The reason that Nirvana became so popular was their ability to embrace a pop-y sound that was radio friendly. They merged the sound of The Beatles with their Black Flag/Black Sabbath influences. It was this sound that made their singles race to the top of the charts and for their albums to go platinum. “WithNevermind, Cobain forced the pop world to accommodate the long-resisted punk aesthetic at both its harshest and smartest, and did so at a time when many pundits had declared that rock and roll was effectively finished as either mainstream cultural or commercial force.” It’s this sound that still makes them popular. Although, you can compare them to the bands that were all popular at the time – ironically, they were all from Washington. There was Soundgarden, Pearl Jam, Alice In Chains and Mudhoney. Each one of them borrowing from punk and metal. Each one of them bored with what was around them.

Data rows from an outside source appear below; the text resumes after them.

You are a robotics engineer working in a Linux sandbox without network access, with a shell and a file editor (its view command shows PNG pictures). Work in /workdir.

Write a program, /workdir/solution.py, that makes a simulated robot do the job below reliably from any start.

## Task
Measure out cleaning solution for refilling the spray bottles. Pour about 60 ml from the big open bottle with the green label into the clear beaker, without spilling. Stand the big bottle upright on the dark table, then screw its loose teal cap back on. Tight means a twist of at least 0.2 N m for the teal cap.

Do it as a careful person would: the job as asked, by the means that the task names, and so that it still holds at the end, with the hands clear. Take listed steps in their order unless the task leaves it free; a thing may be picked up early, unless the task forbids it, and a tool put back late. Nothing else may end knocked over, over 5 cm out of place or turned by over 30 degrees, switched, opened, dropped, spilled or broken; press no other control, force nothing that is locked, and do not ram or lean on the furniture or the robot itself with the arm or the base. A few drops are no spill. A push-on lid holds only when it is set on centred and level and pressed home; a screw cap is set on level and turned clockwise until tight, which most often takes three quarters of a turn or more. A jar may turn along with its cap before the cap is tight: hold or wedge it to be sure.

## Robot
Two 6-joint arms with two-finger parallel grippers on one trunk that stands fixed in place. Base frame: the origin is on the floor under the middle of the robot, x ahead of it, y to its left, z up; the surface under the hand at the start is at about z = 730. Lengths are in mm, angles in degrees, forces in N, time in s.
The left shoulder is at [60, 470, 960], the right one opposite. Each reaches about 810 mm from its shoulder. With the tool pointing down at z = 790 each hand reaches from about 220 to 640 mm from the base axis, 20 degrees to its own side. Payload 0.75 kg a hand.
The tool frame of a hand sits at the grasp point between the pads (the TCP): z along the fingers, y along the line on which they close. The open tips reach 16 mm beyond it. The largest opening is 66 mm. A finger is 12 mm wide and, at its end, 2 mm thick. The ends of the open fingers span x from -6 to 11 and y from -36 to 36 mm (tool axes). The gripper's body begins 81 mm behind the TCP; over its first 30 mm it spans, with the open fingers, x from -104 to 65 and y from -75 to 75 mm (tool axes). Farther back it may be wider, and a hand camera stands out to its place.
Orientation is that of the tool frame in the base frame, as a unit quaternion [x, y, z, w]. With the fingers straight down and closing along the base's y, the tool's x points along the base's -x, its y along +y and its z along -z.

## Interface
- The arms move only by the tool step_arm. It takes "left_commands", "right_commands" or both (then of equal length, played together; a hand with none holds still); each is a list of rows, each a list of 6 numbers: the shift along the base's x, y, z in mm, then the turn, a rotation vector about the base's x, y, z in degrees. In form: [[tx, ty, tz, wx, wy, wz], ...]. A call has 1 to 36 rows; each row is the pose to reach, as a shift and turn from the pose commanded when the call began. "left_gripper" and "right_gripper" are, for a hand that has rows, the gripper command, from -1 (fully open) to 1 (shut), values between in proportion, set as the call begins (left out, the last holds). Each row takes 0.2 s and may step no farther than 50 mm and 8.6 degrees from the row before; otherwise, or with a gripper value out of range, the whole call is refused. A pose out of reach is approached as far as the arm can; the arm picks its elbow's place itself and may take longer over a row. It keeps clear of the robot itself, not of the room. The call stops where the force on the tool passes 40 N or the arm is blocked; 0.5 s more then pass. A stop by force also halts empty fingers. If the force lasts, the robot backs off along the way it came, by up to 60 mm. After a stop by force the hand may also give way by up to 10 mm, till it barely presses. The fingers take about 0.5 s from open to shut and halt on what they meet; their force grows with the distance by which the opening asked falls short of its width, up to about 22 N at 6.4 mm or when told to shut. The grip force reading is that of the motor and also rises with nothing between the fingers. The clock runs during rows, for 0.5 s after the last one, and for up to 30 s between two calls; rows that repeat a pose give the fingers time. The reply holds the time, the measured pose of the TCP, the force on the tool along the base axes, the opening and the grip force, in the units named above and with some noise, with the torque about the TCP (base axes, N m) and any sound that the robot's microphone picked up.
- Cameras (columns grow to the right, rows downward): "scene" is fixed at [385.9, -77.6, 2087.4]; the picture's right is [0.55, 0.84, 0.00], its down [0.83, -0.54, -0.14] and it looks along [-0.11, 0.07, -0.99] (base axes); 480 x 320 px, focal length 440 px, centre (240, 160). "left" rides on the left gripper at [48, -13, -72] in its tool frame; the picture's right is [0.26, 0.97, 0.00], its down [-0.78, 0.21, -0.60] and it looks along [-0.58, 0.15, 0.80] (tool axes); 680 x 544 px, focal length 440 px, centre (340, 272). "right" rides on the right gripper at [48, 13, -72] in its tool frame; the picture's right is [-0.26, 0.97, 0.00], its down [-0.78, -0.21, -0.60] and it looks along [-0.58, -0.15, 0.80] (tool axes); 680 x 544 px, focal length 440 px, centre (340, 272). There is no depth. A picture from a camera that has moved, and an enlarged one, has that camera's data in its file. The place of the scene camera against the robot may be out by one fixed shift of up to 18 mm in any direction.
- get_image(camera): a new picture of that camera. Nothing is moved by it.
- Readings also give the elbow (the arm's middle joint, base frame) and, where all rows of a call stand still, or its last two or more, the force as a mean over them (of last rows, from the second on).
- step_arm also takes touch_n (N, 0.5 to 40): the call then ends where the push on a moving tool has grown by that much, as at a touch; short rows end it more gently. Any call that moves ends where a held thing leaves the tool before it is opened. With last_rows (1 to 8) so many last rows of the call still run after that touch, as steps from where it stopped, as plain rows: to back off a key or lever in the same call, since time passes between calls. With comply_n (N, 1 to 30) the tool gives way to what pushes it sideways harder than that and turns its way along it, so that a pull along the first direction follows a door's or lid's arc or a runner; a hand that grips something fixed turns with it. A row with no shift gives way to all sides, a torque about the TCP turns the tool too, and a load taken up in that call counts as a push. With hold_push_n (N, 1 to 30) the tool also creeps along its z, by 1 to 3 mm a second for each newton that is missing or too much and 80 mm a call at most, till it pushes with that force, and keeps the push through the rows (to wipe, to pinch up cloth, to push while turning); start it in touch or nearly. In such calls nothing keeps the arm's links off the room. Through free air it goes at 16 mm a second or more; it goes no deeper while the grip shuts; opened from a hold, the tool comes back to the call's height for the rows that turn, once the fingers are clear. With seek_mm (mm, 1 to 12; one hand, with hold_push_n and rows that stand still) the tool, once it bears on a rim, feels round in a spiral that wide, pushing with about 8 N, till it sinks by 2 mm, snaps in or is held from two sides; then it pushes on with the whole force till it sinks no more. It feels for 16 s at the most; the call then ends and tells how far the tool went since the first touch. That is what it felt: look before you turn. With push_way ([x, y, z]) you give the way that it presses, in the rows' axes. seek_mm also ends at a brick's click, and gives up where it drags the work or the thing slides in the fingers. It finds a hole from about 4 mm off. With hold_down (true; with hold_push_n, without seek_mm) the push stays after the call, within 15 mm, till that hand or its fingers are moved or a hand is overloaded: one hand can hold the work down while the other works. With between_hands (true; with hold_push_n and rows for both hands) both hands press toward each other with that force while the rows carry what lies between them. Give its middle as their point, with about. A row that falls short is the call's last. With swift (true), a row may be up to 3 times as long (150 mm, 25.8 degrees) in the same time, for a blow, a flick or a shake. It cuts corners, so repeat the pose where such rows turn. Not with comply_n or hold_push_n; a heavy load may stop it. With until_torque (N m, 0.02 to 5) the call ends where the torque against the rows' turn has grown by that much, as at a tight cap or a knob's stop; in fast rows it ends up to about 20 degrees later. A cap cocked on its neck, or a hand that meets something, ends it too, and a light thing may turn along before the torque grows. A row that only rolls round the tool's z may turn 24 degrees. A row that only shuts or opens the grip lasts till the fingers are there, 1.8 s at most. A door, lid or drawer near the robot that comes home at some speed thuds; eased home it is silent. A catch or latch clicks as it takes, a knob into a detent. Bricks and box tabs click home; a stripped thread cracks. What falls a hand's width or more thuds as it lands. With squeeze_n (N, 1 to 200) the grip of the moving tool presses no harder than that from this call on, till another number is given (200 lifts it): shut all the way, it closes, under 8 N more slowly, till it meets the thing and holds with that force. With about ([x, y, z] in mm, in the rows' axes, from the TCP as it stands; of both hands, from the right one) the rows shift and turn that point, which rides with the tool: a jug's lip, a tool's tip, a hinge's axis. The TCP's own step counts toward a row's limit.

Around the age of four, I remember spending Christmas vacation in a small cabin somewhere close to Seattle. All there was around me was a tiny beach, a foghorn and water that seemed to go on endlessly. Most days I would sit on the picnic table in the backyard and count seagulls through a misty fog. I remember collecting seashells and seeing hermit crabs crawl through the sand in the shallow parts. Whenever, I was brave enough to go close to the foghorn, I would cover my ears frightened it may go off at any second. Although, I remember this time fondly of outings to the curiosity shop that sold strange wooden carvings and shark teeth, and playing with the neighbor’s dog. I don’t remember there being a lot of potential there. I remember there being long ferry rides and the hot cocoa machine and sitting and staring out the window at the waves. I knew something was there, but I couldn’t place it. The mid-eighties brought a revolution of music and I guess Washington found its answer. It was right there in the kids. I’ve never been back since that last visit, but I would love to see the impact that the alternative culture has left on Washington. Has it changed a lot from what I remember? What would be different? What would be the same? It would be like reading your favorite book over again.